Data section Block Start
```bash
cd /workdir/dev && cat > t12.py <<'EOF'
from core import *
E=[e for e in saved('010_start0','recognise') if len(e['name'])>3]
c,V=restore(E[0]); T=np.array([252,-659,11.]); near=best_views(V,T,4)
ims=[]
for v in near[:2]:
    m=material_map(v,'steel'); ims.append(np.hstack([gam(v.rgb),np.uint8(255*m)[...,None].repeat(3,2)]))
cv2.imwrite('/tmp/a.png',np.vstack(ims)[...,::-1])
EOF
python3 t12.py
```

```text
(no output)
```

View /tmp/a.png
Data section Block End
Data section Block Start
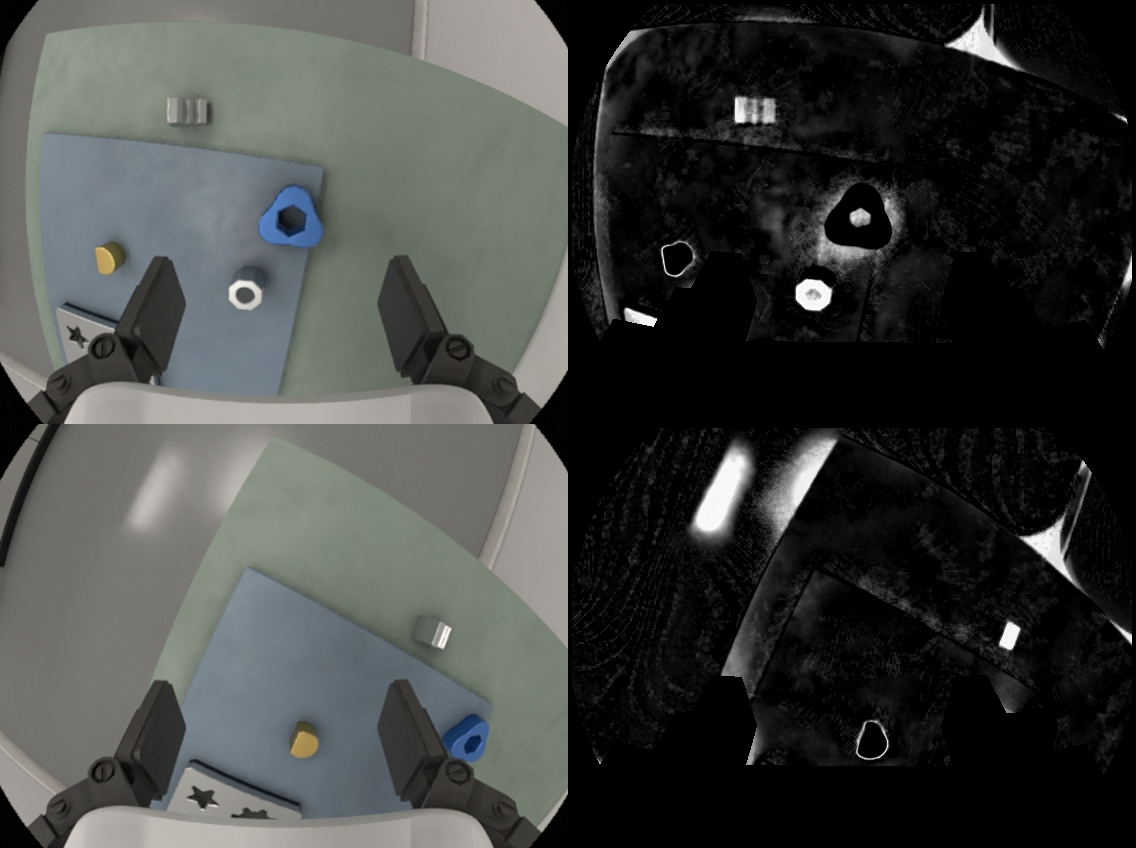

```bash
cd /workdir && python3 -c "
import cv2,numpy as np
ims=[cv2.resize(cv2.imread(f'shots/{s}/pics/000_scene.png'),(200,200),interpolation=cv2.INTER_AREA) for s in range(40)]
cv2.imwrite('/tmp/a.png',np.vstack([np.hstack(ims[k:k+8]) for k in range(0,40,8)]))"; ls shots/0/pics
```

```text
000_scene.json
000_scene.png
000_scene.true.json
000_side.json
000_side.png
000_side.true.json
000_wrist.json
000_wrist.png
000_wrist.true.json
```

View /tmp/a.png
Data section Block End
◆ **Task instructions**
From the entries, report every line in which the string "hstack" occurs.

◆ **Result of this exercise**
    m=material_map(v,'steel'); ims.append(np.hstack([gam(v.rgb),np.uint8(255*m)[...,None].repeat(3,2)]))
cv2.imwrite('/tmp/a.png',np.vstack([np.hstack(ims[k:k+8]) for k in range(0,40,8)]))"; ls shots/0/pics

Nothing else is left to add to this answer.